In my opinion, there are three elements to a balanced and effective professional in whatever field: education, experience, and inspiration. The combination of these elements are essential if a person is going to be a producer - that is - they are going to produce results. I’m a software developer so my mind goes first to the production of software, but the concept is universal.

Think for a bit about a mouse in a maze. You know, the one that learns by trial and error. He runs into decisions and dead ends and each time adds this information to memory to as to eventually rule out all of the ways he should not go. Imagine now that he were able to read an instruction manual or study a map for his maze before he embarks.

The instruction manual is the education and the trial and error is the experience.

Staunch academics will decry the need for experience, claiming that what there is to be known can be read in a book, committed to the brain, and recalled when required. In the other camp, the non-academics - the ones that were all to happy to be finished with school - make opposite claims about the worthlessness of book knowledge. Their claim of “street smarts” is that experience is not only a much better teacher than education, but can almost entirely replace it.

Neither is correct, of course, but the battle will surely rage on.

But I want to talk briefly about a third dynamic - inspiration. Inspiration is the cheese at the end of the maze and perhaps even the intrinsic joy of laying tracks! With education we know how. With experience, we know how not. With inspiration we finally have why.

But it doesn’t always make sense on paper or in our cerebral analysis. We might scan a prospective’s resume like a robot taking in data about schooling and work experience, but we might overlook the passions and objectives. None of the elements in the trifecta should be diminished, but most certainly not inspiration. Without education or experience a person will be behind but without inspiration I submit that he will be lost.

So how do we inspire? The questions on how to impart education and experience have easy answers, but not as much with inspiration. Inspiration is seed tossed into the soil. It requires some receptive soil, some time, and some faith. It’s a tough process. It’s tough because it’s hard to put words to any right method and no one actor is entirely in control.

I’ve always been interested in a concept I call general inspiration. I’ll explain.

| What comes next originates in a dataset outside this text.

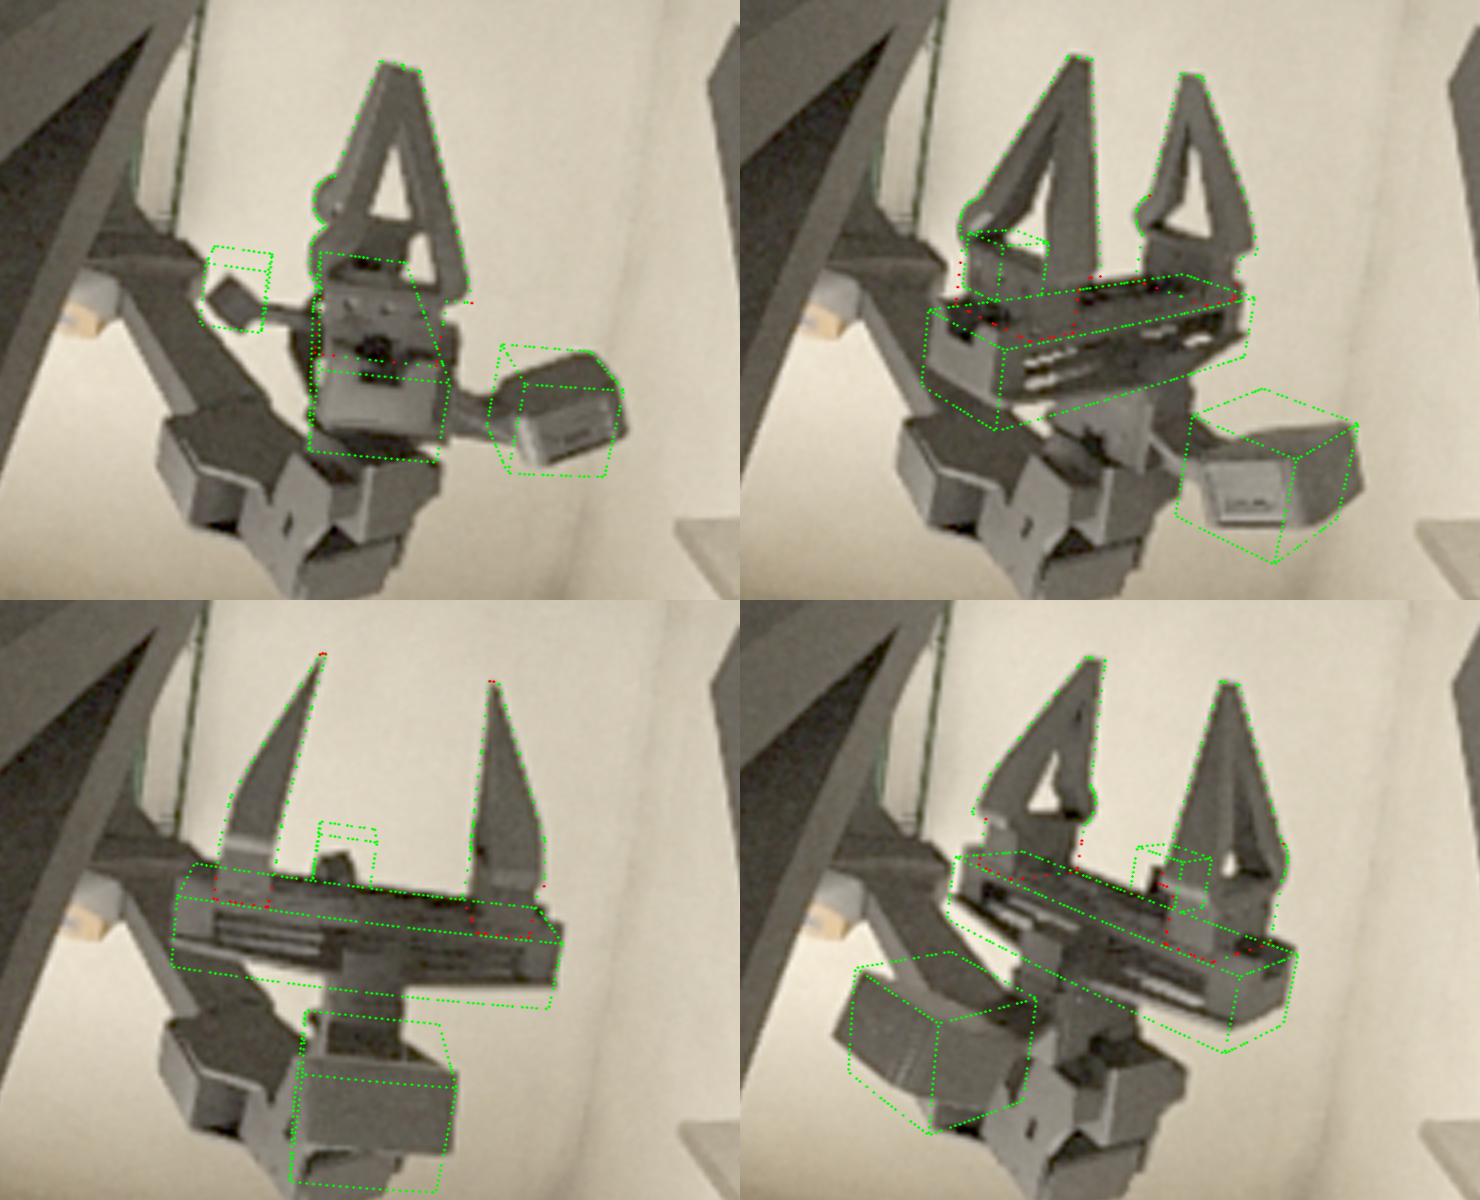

I do not play guitar. I wish I did, but I have never loved it quite enough to practice everyday and learn how… which is obviously what is required. But when I hear someone play the guitar I can become rather inspired - not just inspired to play the guitar mind you because I’ve given up on that, but just inspired. I might redirect that inspiration into software or computer graphics or cooking or conversation. But what was given to me via the medium of a the instrument, I give back in another form. Inspiration was, then, the common currency of the transaction.